In the United Kingdom, a government body licenses fertility labs and regulates which tests can be administered. But the United States has fewer rules; it is one of the few countries, for example, that permit nonmedical sex selection. “Today, in this country, the clinics are the gatekeepers,” says Vardit Ravitsky, a bioethicist at the University of Pennsylvania. “If you have cash and can find a clinic to provide the service, you can get it, whether it’s a test for Huntington’s disease or sex selection.”
So decisions regarding PGD are left in the hands of doctors or clinics. Professional societies provide some ethical guidelines–the American Society for Reproductive Medicine, for example, recommends against sex selection for nonmedical reasons, though it has little to say about other aspects of PGD. But voluntary guidelines regulating a profit-driven industry may not be enough to help prospective parents. “I think there will be people hyping the advantages of this, which will be just like pharmaceutical advertising today,” says Caplan. “I think people will be guilted into doing this, rather than choosing it.” They may also be “guilted” into testing that doesn’t make good on the promise of a healthier child; most of the newly discovered genes have relatively weak correlations with disease or play small roles in complicated processes, and some may affect the body in ways that scientists don’t yet fully understand.
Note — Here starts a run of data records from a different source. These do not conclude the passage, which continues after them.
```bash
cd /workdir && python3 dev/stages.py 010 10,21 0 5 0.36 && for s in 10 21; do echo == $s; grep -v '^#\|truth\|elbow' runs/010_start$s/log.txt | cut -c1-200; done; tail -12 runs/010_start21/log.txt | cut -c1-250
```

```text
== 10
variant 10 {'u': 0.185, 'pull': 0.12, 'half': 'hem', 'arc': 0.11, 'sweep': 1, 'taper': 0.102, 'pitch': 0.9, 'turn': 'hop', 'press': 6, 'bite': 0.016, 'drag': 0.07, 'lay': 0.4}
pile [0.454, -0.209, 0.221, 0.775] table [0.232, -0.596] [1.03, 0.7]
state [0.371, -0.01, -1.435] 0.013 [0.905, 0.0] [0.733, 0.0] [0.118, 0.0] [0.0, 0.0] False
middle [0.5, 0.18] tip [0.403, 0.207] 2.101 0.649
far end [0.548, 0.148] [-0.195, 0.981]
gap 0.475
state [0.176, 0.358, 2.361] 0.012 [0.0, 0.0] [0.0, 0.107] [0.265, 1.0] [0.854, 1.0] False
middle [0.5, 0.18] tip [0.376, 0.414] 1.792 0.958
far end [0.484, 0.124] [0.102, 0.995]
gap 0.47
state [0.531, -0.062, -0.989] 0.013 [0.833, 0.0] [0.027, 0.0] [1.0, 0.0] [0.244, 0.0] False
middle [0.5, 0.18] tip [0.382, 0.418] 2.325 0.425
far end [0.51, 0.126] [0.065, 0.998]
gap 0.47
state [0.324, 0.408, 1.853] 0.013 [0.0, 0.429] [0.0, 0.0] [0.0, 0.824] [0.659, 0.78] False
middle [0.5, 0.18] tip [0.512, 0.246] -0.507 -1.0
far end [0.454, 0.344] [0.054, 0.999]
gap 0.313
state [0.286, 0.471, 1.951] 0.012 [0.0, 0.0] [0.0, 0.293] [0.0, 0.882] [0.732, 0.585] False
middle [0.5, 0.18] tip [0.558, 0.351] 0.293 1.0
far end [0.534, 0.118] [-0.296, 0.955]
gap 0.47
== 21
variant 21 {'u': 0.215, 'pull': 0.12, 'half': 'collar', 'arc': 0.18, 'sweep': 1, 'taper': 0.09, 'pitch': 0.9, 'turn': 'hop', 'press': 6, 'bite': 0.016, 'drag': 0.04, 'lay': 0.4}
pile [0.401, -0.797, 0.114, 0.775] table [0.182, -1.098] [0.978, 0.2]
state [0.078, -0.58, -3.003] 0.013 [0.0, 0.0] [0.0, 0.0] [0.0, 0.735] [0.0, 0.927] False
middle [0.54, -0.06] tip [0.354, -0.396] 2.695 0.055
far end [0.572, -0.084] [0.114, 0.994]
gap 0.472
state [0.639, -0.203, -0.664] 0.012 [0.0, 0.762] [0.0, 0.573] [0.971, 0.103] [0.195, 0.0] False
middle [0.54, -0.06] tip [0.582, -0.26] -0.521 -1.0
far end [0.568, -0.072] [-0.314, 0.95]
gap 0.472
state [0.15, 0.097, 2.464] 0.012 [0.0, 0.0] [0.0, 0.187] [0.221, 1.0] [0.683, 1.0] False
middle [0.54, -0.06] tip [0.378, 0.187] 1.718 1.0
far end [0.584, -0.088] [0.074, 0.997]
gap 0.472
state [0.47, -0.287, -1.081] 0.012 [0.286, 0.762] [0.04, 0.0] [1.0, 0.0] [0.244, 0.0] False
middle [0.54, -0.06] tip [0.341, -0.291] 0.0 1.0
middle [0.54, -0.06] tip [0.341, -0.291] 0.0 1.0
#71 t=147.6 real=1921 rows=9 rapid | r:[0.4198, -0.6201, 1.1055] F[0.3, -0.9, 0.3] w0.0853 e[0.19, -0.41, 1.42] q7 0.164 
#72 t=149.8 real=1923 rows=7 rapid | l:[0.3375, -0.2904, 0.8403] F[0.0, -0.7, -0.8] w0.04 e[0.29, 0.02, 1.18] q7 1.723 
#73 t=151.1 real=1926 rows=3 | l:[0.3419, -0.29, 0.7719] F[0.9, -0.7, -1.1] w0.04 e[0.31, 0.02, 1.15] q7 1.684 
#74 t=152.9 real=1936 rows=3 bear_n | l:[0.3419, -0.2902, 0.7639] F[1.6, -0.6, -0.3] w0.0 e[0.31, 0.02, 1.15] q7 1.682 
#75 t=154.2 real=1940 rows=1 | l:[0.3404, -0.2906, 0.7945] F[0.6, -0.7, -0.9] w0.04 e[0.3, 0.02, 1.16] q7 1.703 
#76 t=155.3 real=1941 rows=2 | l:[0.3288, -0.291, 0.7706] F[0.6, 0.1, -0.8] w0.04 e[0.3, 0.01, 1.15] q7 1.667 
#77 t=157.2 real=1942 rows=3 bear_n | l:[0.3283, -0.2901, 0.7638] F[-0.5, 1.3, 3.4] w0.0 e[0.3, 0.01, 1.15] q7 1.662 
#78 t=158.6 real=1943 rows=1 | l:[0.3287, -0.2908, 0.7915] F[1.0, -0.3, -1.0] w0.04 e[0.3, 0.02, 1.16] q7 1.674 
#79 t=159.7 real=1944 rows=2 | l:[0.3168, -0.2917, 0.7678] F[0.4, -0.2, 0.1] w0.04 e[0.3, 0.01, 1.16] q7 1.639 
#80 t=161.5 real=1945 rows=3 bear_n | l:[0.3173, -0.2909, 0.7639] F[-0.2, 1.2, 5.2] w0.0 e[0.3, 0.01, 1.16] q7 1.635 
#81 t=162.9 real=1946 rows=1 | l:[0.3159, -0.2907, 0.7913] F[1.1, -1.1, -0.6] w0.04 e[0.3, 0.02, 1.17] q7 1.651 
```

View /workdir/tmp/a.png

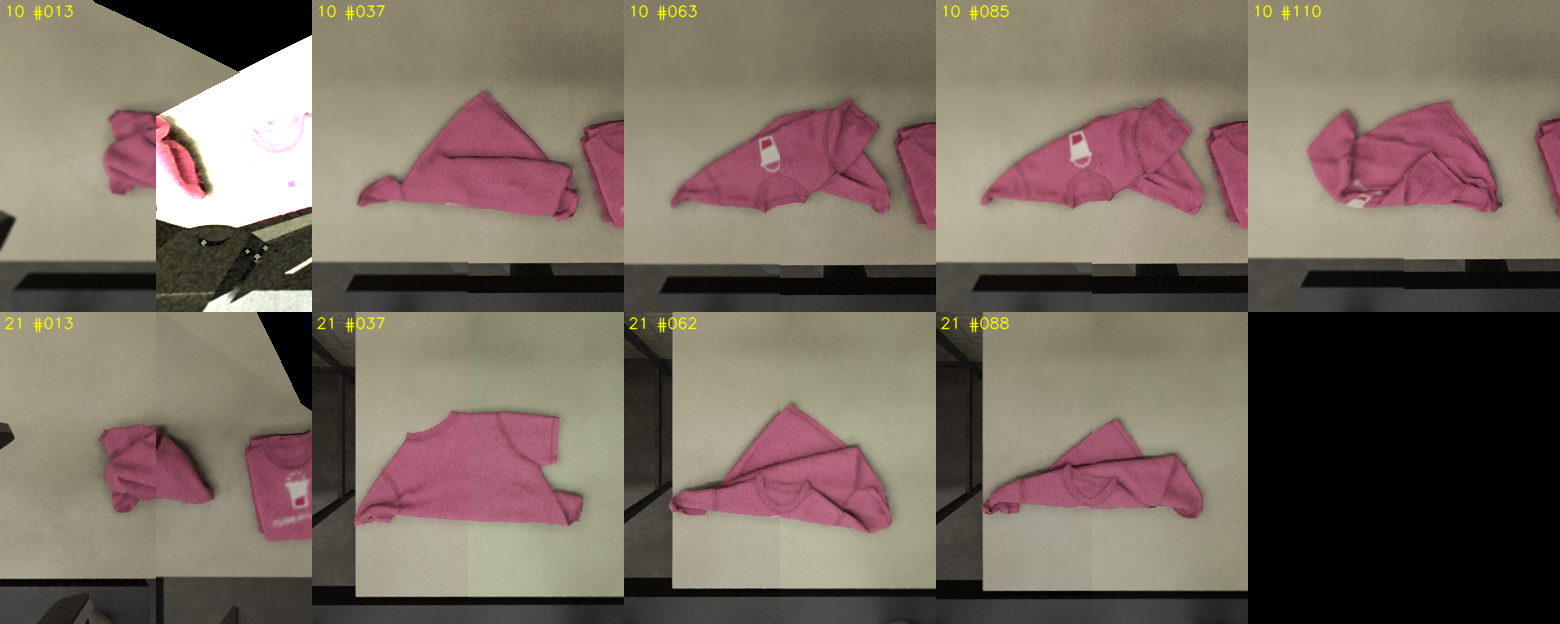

Some kind of regulation for preimplantation genetic testing is needed, but the rules must focus not on limiting which tests a parent can choose but on making sure that clinics can scientifically justify the claims made for each test. Then parents and their doctors can begin to make informed choices. “I definitely think the government has a role to play in regulating the safety and quality of tests and in the application of tests,” says Adamson. “But the final choice, once tests are considered to be scientifically legitimate, should be left up to patients and physicians.”